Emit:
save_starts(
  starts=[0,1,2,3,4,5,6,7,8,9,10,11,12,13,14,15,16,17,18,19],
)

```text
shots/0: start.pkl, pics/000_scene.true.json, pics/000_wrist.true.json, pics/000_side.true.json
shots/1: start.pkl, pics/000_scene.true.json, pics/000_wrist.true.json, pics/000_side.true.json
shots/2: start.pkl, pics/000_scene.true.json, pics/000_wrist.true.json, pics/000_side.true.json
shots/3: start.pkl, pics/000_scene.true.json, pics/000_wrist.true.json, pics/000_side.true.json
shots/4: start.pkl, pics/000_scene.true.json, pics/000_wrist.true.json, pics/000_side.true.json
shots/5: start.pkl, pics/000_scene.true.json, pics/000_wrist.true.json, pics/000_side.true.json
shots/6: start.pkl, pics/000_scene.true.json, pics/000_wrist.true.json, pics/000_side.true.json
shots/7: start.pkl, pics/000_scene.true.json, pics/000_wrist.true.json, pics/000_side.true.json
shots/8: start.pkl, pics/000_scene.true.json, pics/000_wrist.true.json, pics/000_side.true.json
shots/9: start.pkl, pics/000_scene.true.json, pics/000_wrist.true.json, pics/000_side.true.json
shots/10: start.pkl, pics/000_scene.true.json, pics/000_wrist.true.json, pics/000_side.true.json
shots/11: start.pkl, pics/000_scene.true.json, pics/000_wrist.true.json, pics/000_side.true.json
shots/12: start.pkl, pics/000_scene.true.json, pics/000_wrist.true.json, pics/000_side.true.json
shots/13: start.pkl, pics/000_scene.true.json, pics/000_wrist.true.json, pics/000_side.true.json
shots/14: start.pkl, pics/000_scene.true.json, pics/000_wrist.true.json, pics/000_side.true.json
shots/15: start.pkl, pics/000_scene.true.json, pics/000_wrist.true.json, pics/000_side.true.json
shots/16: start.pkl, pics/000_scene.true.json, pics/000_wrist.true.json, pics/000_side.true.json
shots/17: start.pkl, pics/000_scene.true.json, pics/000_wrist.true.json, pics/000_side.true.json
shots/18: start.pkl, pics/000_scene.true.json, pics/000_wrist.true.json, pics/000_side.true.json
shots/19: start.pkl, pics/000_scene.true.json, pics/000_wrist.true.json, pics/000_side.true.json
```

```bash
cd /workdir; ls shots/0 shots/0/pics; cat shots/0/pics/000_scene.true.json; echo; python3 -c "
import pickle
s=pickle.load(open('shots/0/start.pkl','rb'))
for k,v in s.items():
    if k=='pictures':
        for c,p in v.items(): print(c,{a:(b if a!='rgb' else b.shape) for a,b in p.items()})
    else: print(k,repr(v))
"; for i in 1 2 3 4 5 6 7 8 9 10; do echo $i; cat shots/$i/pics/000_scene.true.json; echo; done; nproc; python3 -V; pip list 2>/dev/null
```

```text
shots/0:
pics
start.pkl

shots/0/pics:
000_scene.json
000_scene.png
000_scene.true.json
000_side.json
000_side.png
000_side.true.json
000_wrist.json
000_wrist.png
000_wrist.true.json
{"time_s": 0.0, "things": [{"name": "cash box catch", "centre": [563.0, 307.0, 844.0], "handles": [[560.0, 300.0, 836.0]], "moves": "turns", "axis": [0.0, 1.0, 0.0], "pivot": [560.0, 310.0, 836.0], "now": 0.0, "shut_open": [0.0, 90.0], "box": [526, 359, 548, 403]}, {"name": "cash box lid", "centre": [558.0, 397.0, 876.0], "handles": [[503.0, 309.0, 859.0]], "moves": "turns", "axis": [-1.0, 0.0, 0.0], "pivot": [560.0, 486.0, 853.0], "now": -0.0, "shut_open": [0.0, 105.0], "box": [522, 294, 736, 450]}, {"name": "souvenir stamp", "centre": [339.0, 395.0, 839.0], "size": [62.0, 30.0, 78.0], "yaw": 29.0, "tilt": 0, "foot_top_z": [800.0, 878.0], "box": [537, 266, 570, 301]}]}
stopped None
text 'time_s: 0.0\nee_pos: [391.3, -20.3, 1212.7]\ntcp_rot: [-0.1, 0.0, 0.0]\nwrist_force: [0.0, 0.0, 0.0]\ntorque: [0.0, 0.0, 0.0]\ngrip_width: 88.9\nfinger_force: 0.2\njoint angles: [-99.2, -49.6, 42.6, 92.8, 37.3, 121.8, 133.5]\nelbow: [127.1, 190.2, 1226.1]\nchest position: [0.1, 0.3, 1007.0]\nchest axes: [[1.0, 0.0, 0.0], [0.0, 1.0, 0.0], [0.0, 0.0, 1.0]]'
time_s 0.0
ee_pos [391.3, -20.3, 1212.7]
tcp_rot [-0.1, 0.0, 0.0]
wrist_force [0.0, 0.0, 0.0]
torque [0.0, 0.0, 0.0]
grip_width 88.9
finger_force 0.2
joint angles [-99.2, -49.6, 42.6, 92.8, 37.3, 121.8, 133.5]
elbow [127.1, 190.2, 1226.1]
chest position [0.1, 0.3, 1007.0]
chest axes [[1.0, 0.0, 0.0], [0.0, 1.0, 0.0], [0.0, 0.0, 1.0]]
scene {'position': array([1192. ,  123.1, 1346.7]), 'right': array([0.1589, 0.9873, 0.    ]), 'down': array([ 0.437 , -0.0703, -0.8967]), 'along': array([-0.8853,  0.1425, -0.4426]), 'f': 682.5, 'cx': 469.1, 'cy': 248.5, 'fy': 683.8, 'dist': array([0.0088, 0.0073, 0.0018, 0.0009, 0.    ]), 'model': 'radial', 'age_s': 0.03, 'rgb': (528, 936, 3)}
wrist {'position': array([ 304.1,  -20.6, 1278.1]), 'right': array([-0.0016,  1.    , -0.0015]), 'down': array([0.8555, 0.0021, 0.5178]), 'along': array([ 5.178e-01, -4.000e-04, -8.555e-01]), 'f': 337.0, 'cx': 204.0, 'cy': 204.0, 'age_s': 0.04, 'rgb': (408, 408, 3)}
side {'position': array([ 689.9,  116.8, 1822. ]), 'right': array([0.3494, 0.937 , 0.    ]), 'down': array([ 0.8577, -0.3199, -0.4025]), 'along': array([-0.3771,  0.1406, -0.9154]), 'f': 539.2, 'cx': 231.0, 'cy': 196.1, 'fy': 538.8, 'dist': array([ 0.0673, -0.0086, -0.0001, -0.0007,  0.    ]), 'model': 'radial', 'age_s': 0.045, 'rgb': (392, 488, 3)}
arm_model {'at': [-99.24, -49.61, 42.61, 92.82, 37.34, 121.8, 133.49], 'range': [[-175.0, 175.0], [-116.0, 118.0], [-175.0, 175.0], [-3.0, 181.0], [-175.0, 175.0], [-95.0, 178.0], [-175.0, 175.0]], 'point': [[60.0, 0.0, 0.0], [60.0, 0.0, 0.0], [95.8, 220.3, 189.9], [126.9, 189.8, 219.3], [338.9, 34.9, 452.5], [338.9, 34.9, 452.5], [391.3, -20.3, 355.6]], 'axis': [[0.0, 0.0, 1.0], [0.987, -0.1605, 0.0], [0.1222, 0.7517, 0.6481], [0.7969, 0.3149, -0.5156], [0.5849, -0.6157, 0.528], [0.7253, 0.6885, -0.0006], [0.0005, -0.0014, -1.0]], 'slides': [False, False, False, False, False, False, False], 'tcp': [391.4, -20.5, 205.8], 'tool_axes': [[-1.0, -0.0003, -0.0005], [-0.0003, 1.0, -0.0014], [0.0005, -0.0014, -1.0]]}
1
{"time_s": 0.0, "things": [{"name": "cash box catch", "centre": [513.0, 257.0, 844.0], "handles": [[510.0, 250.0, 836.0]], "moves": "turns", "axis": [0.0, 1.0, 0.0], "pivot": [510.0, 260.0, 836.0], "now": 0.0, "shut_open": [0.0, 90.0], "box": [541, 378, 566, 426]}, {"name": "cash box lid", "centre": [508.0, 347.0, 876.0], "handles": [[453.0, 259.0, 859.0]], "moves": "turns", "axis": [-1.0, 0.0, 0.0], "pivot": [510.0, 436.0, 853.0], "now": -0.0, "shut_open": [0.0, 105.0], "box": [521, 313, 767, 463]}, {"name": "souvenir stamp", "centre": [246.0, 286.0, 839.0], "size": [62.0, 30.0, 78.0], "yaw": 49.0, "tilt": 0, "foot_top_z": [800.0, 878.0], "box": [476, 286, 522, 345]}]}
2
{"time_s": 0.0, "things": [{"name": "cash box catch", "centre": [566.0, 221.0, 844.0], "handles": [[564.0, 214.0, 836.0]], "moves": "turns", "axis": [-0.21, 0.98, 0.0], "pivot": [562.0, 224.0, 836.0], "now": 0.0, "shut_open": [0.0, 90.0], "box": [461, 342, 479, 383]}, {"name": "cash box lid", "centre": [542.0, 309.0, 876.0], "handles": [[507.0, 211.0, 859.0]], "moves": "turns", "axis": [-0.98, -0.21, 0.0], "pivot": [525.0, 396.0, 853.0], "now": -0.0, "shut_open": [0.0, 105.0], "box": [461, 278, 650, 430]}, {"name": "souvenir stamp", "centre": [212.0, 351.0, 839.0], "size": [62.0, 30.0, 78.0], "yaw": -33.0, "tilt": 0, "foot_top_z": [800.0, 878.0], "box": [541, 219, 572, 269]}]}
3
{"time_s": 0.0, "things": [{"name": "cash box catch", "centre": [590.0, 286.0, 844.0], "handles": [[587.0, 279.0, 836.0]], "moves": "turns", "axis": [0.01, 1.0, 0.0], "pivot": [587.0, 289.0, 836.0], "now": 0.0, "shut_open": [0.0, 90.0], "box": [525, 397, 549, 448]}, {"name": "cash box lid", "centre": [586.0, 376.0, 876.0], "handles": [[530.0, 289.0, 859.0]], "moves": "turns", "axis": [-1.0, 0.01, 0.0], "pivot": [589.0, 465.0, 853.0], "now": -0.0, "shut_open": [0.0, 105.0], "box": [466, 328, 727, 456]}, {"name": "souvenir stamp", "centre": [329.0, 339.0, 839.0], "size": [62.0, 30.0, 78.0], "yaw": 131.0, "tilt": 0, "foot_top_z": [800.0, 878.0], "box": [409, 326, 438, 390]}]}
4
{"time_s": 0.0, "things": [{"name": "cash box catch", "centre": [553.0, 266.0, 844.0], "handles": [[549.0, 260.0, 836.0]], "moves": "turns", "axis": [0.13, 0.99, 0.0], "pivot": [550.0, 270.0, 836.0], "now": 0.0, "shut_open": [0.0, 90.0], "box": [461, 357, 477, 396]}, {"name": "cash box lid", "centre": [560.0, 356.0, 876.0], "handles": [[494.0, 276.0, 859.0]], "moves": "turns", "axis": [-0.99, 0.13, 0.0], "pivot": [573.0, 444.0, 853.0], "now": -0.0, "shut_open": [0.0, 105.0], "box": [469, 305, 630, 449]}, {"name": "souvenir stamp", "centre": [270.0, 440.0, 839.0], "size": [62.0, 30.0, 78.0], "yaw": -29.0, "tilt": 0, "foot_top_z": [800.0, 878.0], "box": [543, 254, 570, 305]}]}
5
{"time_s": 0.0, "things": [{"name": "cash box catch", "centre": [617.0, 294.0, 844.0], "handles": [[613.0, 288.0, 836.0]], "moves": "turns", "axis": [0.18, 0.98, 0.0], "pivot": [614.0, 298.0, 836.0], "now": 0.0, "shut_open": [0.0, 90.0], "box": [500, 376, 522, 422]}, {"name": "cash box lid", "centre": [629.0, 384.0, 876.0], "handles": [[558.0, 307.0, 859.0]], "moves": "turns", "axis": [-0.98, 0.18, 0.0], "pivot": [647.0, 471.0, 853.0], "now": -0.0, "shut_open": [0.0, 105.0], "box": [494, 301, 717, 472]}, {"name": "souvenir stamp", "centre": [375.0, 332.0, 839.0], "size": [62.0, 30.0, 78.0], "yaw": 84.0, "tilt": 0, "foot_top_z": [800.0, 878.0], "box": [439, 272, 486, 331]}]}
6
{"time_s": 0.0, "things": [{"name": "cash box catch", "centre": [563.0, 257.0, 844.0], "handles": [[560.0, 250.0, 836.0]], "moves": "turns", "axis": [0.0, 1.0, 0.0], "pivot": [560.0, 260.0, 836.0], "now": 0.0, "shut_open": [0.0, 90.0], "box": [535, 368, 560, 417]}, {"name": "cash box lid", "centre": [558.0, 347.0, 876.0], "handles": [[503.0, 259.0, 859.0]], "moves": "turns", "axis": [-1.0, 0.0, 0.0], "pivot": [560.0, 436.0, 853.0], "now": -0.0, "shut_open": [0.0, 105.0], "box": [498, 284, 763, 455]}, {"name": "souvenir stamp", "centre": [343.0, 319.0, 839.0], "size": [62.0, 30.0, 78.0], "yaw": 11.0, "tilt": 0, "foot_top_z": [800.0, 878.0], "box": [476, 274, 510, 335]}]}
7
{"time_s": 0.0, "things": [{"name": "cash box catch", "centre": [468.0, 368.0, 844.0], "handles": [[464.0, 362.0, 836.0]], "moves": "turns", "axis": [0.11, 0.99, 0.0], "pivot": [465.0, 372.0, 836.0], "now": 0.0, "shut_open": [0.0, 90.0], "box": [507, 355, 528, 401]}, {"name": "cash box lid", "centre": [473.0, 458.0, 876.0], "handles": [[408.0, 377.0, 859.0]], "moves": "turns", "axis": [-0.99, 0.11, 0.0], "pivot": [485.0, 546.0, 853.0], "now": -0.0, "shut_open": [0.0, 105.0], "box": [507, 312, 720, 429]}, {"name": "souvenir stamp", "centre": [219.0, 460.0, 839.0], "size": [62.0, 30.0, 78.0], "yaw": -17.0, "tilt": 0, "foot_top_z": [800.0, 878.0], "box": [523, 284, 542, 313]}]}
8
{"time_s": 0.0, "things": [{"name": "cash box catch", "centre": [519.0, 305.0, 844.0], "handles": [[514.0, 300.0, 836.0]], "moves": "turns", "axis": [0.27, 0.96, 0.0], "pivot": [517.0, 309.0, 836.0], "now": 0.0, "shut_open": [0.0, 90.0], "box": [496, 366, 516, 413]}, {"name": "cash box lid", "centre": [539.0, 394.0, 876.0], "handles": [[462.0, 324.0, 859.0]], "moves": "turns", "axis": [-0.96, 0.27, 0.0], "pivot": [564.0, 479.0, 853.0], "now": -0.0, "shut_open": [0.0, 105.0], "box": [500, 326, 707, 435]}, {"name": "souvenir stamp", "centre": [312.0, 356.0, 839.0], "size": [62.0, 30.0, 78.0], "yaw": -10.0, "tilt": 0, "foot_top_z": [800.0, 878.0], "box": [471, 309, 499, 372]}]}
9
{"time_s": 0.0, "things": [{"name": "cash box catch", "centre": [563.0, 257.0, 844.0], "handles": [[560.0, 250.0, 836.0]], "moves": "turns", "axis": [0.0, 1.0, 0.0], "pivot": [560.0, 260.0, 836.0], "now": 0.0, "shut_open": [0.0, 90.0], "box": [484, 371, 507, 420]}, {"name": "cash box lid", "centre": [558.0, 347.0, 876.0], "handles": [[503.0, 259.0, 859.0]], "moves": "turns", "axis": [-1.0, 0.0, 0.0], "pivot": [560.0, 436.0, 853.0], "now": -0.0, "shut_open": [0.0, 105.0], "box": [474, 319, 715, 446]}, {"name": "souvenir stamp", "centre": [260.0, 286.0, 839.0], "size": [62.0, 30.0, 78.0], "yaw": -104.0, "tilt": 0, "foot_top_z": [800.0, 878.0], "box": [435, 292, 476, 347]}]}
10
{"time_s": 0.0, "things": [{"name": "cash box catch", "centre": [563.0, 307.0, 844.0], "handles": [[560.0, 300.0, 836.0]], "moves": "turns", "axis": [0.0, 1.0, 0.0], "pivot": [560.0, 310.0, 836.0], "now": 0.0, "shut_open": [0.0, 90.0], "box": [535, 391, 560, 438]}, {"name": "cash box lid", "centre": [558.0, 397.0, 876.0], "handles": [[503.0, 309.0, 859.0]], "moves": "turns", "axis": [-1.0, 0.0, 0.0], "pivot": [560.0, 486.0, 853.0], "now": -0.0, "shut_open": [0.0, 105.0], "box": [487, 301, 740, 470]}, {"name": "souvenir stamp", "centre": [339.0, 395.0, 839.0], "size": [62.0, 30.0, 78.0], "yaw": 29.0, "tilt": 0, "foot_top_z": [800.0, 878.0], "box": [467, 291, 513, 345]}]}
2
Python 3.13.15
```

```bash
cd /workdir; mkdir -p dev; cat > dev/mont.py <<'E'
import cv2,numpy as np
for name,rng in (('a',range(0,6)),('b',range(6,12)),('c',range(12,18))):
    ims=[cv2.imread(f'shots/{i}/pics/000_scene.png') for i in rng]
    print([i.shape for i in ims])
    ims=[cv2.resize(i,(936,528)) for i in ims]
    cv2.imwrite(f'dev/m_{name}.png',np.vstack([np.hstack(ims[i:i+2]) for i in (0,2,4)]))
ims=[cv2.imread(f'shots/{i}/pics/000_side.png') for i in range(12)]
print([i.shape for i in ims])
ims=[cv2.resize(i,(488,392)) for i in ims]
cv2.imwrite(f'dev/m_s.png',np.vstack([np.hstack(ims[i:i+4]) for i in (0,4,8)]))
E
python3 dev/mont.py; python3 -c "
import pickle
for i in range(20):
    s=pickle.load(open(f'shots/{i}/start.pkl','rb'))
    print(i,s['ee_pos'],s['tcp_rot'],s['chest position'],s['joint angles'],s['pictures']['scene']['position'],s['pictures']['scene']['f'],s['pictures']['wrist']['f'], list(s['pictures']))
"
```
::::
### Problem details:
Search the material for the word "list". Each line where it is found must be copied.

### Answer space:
"; for i in 1 2 3 4 5 6 7 8 9 10; do echo $i; cat shots/$i/pics/000_scene.true.json; echo; done; nproc; python3 -V; pip list 2>/dev/null
    print(i,s['ee_pos'],s['tcp_rot'],s['chest position'],s['joint angles'],s['pictures']['scene']['position'],s['pictures']['scene']['f'],s['pictures']['wrist']['f'], list(s['pictures']))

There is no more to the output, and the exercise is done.